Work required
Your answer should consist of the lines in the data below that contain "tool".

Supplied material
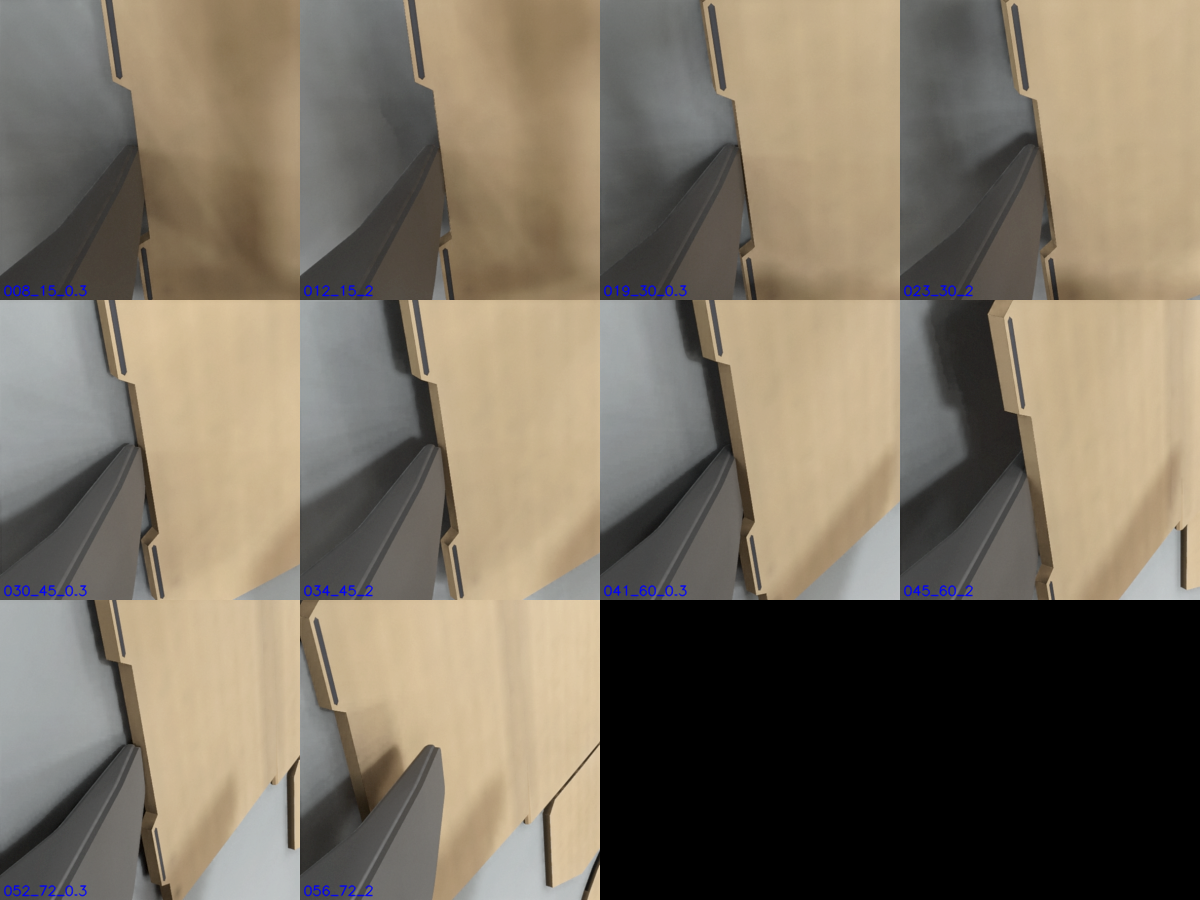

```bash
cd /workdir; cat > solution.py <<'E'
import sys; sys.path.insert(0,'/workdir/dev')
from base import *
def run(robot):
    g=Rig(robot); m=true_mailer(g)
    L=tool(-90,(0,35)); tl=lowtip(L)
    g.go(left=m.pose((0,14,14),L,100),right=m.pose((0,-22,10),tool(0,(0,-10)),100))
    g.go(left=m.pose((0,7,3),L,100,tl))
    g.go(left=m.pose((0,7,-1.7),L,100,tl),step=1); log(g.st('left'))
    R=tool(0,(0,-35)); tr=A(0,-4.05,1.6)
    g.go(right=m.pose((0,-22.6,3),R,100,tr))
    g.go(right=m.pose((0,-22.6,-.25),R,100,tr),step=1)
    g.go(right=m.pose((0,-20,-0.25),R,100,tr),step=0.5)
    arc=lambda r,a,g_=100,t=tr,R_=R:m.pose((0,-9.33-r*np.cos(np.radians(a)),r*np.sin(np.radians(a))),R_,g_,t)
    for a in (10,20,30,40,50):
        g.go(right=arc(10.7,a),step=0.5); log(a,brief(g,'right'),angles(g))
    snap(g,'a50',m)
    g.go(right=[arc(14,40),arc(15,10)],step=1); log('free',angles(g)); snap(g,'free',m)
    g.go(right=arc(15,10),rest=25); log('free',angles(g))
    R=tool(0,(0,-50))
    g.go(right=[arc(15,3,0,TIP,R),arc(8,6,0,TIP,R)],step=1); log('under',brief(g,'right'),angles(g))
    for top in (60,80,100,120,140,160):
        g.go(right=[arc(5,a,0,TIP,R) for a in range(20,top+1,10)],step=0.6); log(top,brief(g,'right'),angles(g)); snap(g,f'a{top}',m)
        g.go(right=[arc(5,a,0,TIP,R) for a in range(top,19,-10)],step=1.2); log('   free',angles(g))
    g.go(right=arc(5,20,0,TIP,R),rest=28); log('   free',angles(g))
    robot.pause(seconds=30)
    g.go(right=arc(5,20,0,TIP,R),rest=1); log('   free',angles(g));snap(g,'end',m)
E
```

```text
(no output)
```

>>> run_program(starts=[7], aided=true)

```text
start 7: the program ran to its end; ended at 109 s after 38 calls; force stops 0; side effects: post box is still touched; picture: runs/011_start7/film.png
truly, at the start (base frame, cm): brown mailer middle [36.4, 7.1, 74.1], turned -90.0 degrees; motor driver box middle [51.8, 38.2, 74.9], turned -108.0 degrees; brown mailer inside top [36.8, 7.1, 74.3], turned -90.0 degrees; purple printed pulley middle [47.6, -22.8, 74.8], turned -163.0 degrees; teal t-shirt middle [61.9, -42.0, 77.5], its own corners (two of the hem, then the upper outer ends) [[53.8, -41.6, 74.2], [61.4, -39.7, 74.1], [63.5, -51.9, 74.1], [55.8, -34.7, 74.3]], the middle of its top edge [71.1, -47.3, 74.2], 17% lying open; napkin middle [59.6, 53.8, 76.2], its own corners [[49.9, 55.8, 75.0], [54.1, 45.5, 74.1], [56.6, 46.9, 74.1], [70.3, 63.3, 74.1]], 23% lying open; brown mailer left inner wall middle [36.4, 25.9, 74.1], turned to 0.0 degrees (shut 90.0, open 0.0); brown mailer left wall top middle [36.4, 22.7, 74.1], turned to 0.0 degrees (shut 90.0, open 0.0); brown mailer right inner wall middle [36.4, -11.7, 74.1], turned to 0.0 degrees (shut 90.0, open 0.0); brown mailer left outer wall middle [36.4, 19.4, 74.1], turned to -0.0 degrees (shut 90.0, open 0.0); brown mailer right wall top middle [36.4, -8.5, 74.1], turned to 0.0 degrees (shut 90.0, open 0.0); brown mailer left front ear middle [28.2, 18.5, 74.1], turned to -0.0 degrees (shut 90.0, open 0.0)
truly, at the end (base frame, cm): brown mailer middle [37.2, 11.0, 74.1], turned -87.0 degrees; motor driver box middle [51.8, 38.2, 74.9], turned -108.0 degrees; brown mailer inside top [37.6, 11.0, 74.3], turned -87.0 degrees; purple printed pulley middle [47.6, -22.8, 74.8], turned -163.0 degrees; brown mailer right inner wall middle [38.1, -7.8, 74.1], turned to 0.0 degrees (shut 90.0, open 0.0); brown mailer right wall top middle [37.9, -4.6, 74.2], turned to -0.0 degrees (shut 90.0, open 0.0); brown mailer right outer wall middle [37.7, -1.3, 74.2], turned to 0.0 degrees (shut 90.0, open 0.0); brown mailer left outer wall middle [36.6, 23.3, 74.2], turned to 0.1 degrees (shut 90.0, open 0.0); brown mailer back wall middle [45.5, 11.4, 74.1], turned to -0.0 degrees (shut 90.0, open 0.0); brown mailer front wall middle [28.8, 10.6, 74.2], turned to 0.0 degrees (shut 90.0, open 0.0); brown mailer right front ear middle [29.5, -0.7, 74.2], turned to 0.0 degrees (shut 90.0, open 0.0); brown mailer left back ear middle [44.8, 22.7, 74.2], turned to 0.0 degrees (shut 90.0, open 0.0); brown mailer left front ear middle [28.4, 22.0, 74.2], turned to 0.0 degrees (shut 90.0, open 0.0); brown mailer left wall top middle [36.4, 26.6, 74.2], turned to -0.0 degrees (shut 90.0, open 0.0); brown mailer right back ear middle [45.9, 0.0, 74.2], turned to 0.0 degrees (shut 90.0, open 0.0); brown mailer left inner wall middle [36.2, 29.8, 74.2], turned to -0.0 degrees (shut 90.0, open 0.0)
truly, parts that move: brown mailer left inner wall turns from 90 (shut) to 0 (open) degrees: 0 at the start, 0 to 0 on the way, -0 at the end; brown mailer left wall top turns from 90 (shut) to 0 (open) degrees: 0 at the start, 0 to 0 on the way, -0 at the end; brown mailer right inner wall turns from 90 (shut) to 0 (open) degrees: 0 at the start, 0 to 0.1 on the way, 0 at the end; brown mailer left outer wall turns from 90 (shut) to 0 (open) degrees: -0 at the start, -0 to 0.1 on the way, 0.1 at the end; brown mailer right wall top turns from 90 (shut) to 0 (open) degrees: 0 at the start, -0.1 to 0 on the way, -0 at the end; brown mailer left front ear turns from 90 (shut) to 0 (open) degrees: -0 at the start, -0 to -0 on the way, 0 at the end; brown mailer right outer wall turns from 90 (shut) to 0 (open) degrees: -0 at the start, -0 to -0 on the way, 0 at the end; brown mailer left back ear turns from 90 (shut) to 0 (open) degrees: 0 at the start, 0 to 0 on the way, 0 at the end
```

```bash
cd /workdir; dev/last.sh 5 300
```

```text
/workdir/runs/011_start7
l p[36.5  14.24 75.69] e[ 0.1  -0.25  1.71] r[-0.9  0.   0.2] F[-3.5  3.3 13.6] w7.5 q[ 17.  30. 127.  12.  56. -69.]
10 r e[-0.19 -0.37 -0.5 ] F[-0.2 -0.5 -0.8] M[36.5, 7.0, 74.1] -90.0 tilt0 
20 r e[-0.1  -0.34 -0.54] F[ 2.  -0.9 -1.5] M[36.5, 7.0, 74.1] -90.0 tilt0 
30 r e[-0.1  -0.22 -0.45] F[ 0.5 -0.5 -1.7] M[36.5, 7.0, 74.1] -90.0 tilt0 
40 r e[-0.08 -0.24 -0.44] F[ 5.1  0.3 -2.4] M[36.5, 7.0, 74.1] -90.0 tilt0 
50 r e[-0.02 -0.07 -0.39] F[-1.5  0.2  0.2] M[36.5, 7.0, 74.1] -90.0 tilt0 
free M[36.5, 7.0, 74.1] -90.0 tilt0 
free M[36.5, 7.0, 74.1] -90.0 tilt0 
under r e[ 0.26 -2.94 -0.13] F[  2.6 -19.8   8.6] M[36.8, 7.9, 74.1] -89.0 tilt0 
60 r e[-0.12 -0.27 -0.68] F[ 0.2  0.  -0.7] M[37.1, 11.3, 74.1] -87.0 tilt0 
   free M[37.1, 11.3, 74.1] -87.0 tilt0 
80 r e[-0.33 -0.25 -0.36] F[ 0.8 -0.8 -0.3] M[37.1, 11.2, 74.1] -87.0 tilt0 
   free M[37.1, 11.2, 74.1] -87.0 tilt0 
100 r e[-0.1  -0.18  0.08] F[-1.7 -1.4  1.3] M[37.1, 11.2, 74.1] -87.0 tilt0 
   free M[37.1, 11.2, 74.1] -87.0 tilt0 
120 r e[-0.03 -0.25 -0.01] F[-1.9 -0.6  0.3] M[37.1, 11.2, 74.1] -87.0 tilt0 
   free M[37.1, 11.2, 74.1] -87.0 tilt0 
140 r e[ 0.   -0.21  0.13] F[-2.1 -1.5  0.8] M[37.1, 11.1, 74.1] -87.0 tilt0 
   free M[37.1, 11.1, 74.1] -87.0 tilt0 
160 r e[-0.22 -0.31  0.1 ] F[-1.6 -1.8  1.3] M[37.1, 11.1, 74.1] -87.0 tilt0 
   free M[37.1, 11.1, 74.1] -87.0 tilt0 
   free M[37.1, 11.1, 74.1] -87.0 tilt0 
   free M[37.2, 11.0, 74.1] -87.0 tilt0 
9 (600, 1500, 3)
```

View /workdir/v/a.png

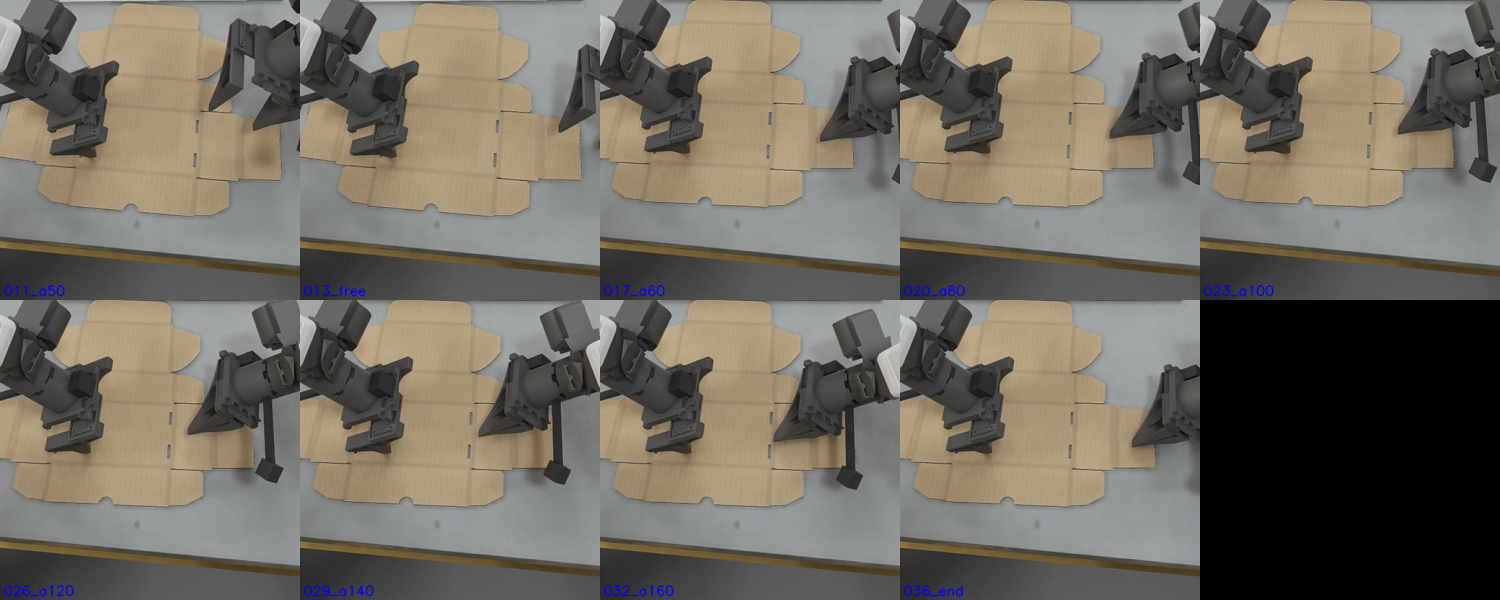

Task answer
    L=tool(-90,(0,35)); tl=lowtip(L)
    g.go(left=m.pose((0,14,14),L,100),right=m.pose((0,-22,10),tool(0,(0,-10)),100))
    R=tool(0,(0,-35)); tr=A(0,-4.05,1.6)
    R=tool(0,(0,-50))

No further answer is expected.